Conserving Earthen Structures by Using Fluids in Motion
Edward Crocker
Speaking with a client about protecting the top of an adobe parapet, I used the word hydraulic in a context she did not understand. Not snapping to her confusion, I left her to reflect on my proposal to use a vapor-permeable hydraulic lime as an admixture in mud for a wall cap.
A few days later she called for clarification, having apparently lost patience in a diligent search for my meaning in dictionaries and on the Internet.
(In an effort to replicate her search, I found her frustration to be well founded. Webster's Third has an entry for hydraulic cement that simply says it can set under water. Google gave me lots and lots of hits, but not until I got to about the 30th did I find a reasonable explanation. Most simply provided information on the makeup of hydraulic limes and cements, assuming, obviously, that the reader already knows what they are.)
The word hydraulic is, I agree, a little confusing. When the term is invoked, we tend to think of brakes and cylinders and oil and high pressure. Again, the dictionary is of little help but does provide one elegant, if redundant, phrase stating that the word relates to fluids in motion. In the context I used with my client, this explanation is a bit spare and recondite, but is ultimately apt.
Hydraulic cements and limes are those that can set under water because the water used in the mixing becomes part of the crystal of concrete in the first instance, and calcium carbonate in the second.
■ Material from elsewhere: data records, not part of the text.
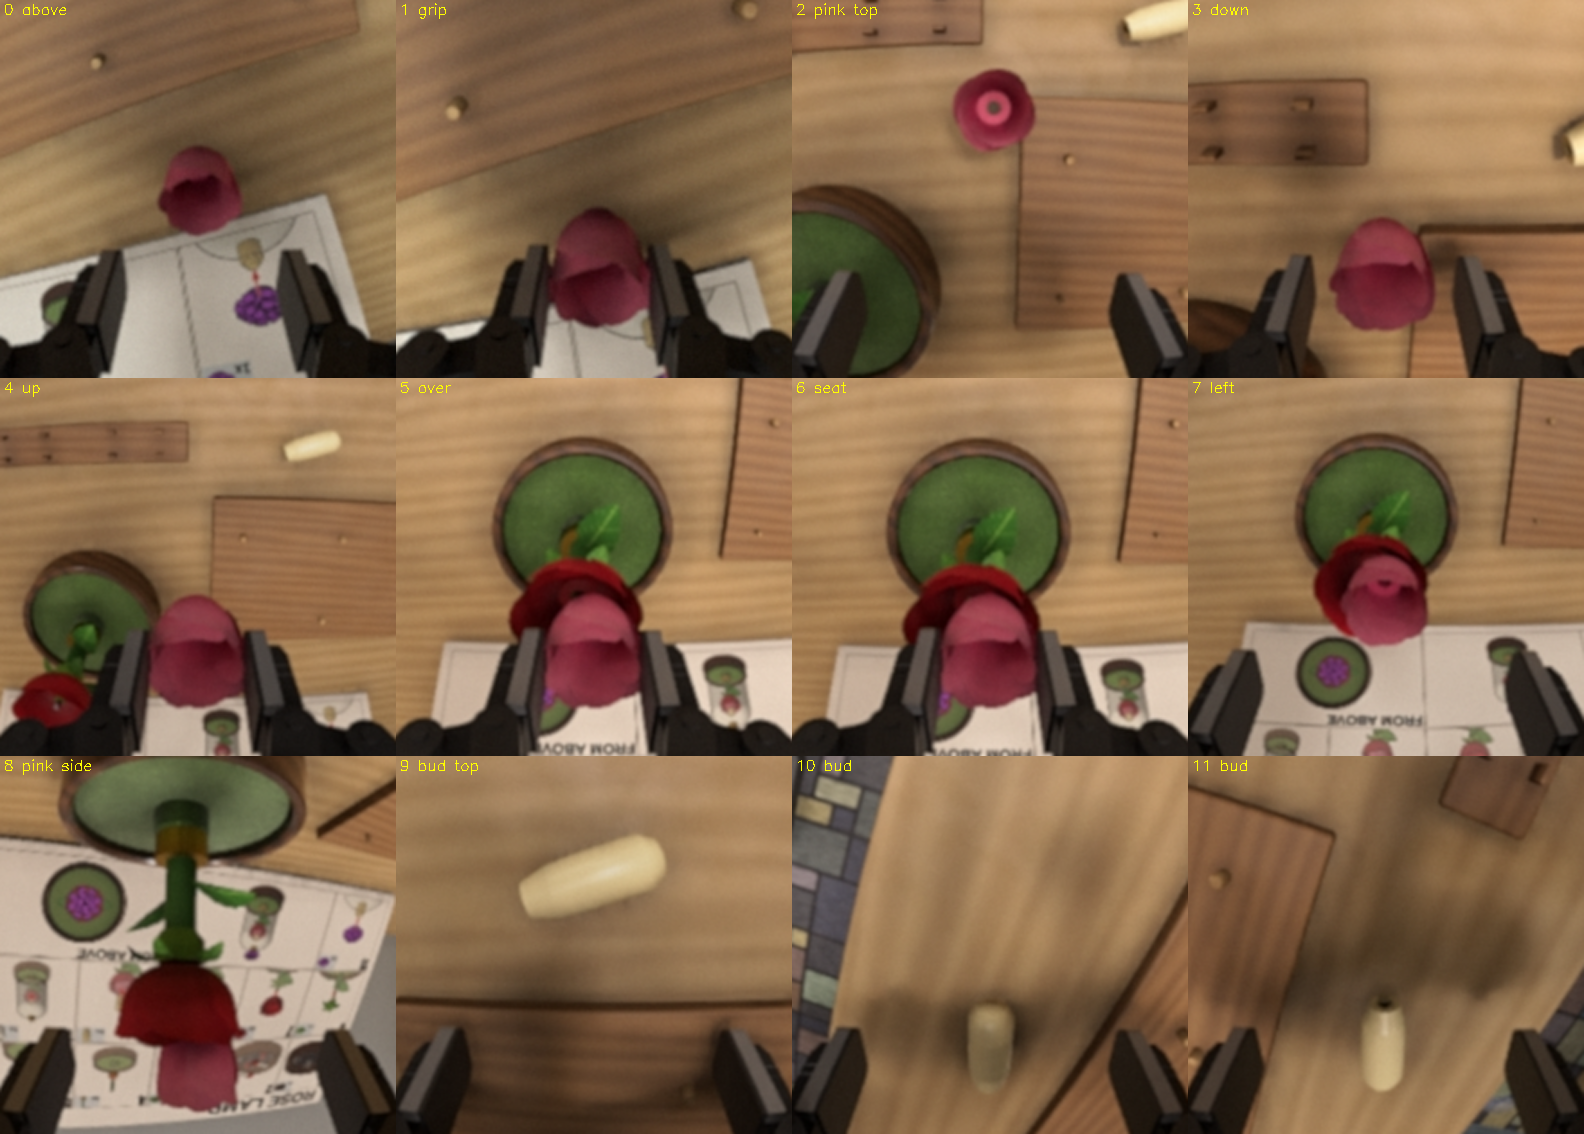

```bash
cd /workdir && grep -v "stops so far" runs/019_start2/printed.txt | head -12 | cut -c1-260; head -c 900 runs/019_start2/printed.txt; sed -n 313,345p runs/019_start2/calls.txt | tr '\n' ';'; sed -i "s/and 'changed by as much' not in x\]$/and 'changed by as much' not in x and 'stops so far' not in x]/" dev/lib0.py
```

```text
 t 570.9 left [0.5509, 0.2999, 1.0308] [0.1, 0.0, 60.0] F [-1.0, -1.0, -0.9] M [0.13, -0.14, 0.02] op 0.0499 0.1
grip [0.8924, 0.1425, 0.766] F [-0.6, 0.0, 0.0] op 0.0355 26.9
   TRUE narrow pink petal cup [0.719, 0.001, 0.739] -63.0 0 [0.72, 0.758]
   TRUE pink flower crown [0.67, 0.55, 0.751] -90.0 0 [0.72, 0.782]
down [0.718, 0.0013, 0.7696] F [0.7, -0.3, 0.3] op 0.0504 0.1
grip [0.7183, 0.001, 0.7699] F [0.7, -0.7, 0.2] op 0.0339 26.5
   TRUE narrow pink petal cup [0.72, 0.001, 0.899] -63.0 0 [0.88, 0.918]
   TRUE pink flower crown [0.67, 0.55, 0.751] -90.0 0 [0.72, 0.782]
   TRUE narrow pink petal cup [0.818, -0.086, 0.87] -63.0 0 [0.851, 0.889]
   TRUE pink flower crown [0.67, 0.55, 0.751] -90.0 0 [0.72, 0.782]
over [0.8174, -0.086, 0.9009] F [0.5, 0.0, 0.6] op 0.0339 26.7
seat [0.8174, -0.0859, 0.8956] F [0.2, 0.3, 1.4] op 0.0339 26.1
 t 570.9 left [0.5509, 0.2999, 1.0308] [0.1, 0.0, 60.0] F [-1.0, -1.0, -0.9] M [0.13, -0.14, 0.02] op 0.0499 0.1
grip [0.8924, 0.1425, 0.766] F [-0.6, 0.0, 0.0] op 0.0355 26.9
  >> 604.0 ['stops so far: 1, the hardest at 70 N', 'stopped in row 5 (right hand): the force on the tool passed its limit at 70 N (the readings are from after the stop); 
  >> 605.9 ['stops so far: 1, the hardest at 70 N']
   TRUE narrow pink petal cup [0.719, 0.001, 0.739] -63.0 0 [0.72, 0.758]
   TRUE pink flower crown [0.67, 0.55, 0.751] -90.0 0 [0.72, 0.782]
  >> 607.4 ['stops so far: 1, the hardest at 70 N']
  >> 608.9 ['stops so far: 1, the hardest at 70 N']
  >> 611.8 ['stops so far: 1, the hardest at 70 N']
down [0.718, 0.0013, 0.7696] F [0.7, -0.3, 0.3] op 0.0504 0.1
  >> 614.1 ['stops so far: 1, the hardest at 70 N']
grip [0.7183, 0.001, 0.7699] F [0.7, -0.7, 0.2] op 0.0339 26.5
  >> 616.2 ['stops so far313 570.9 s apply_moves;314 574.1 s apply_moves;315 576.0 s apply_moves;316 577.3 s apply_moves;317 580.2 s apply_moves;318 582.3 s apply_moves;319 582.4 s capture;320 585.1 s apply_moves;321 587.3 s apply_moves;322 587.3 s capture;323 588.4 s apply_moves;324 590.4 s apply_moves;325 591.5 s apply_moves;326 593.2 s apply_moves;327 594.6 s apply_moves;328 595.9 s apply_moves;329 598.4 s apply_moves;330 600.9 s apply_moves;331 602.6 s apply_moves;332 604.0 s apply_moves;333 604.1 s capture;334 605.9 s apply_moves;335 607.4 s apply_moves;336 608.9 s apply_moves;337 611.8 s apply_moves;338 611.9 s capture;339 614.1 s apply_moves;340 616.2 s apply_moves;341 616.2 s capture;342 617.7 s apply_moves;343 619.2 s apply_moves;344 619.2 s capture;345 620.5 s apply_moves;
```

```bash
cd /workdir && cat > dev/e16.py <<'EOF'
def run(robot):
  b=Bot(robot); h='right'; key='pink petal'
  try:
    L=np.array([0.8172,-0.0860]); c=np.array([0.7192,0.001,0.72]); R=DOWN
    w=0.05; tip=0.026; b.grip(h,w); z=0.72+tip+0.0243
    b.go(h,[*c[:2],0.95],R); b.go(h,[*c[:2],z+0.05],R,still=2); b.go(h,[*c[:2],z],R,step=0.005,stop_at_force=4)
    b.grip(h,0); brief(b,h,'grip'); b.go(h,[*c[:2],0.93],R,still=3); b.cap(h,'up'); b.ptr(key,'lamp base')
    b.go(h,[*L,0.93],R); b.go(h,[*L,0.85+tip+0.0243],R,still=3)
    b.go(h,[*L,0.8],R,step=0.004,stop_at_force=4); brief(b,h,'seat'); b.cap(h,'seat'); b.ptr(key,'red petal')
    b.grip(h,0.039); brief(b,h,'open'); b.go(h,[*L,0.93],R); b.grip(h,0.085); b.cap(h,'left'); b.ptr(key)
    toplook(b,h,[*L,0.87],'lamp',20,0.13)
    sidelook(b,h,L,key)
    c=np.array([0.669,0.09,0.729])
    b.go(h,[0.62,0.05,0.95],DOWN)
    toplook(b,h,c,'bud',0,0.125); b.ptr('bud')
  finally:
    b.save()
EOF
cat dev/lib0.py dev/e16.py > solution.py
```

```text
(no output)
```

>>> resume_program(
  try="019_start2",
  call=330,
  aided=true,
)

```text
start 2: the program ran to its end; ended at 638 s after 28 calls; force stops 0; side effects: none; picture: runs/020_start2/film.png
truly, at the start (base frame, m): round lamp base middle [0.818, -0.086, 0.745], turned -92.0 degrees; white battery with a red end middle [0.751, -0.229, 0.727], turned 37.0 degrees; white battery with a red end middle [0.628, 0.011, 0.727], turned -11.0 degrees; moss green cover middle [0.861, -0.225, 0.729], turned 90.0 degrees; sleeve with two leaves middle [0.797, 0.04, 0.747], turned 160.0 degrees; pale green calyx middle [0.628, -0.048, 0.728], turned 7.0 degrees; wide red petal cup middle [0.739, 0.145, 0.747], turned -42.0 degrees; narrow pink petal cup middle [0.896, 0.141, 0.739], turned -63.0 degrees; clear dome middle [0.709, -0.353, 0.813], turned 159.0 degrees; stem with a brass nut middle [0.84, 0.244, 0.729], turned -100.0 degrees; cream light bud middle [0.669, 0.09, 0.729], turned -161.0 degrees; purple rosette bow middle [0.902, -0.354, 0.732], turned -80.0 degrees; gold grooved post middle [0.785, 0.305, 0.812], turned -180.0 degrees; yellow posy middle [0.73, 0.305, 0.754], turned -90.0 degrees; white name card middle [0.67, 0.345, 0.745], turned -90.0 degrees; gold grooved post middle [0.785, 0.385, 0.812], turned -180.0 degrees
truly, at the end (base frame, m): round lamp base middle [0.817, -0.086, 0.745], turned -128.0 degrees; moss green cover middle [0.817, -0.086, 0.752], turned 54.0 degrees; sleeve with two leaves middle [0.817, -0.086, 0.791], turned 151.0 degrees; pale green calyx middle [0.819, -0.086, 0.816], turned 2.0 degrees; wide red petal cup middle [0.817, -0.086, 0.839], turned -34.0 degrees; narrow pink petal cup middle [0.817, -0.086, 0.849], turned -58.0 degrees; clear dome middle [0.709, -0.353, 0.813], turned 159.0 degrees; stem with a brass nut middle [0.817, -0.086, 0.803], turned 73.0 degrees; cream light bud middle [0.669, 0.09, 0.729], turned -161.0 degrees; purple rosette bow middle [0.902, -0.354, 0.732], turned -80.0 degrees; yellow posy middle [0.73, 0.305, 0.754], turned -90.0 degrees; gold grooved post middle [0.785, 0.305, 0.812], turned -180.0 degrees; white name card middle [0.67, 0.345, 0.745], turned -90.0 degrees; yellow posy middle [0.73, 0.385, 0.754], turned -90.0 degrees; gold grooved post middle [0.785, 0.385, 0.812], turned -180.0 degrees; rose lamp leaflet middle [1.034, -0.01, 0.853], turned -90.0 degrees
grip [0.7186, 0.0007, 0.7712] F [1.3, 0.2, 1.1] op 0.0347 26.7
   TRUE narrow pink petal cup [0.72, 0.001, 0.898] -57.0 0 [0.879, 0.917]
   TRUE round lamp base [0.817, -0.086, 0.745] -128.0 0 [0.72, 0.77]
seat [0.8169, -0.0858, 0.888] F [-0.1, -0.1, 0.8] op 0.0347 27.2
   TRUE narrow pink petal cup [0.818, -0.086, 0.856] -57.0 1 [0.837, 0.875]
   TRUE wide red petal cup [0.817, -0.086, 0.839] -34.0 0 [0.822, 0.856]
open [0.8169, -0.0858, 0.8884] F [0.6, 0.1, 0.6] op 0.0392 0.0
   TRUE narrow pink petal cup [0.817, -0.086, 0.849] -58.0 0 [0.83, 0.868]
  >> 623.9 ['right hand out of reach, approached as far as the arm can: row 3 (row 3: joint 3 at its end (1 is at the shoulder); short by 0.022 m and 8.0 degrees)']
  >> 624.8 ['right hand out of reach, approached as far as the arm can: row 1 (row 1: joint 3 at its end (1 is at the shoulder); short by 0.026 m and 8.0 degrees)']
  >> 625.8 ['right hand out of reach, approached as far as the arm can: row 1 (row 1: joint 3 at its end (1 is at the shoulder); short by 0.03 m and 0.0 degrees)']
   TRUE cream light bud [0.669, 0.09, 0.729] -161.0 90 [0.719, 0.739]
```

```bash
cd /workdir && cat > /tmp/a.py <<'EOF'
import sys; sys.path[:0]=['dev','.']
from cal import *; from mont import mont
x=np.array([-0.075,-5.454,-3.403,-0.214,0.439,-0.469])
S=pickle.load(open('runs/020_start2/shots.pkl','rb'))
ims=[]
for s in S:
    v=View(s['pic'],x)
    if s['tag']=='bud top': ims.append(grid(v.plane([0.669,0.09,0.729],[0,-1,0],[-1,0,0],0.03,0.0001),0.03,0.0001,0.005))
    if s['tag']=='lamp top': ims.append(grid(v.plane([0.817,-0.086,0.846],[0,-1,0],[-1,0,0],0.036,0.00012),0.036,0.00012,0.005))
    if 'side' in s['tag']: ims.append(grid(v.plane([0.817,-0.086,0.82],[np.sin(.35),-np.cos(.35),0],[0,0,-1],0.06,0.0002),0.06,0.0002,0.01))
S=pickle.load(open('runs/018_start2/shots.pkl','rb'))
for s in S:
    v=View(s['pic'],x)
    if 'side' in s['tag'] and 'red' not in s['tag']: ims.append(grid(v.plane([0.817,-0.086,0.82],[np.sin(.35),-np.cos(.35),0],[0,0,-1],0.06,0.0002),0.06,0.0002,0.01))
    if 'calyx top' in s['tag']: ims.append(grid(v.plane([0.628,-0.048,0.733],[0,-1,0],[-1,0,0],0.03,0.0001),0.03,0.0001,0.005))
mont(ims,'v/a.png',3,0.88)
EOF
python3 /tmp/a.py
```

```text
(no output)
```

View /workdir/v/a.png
In the simplest terms, hydraulic cement does not need to be exposed to the atmosphere in order to harden and achieve its strength because the embedded water does not need to leave; it joins the other substances to form a new molecular structure. This is fluid in motion, leaving its liquid state and becoming part of a very durable solid. The word "set" refers to this process, and in this context is the antonym of the word "dry" that refers to such nonhydraulic mixes as mud and most limes in which the water is liberated into the atmosphere.
Hydraulic cements were first used, as far as we know, by the Romans. That is why the Pantheon and the Coliseum are still standing. The Romans discovered that by adding volcanic ash to lime they had a much more durable mortar than otherwise. The ash came from the vicinity of the southern Italian seaport of Pozzuoli and is therefore called pozzolan. The resulting mortar or plaster is called pozzolanic, a term that has become generic and refers to any material that, though not cementitious in itself, contains constituents that will combine with lime at ordinary temperatures, in the presence of water, to form a stable, insoluble compound. The key word here is insoluble.
When I recommended to my confused client that she use hydraulic lime to cap her parapets, I was calling upon the insoluble properties of the substance to resist the onslaught of direct rain and melting snow. But, you might logically ask, why lime instead of Portland, an extremely durable and readily available hydraulic cement? The answer is vapor permeability.
The low permeability of Portland will allow moisture to gather just under the cap, causing the mud to spall and cove just beneath. The high permeability of lime, on the other hand, will allow the moisture to retreat into the atmosphere without causing the plaster, or the wall, to revert to a plastic state. This, perhaps, is the more salient aspect of fluid in motion apropos hydraulic lime.
Very useful, but who has ever seen a bag of hydraulic lime on the shelf at Home Depot? No one, guaranteed. But it is available and I will be happy to provide the sources to anyone interested.
You can also make your own using mason's lime, which is on the shelf. Fired bricks crushed into dust often contain the reactive aluminum silicates that are the key ingredients of pozzolan. So do the red volcanic cinders that can be bought locally and are used (unfortunately) for landscaping and driveways. You will need to experiment with the quantities of either substance when mixed with commercial lime. Results will depend in large part on the purity of the ground-up material. Vitrified glazes on the bricks as well as sand and other impurities in the cinders will affect the reaction. Nevertheless, I have used both successfully.
So, to my client go apologies for being presumptive and unclear. And to those learning about the properties of pozzolan for the first time, keep in mind the counterintuitive notion that fluids in motion may be key to the conservation of earthen structures.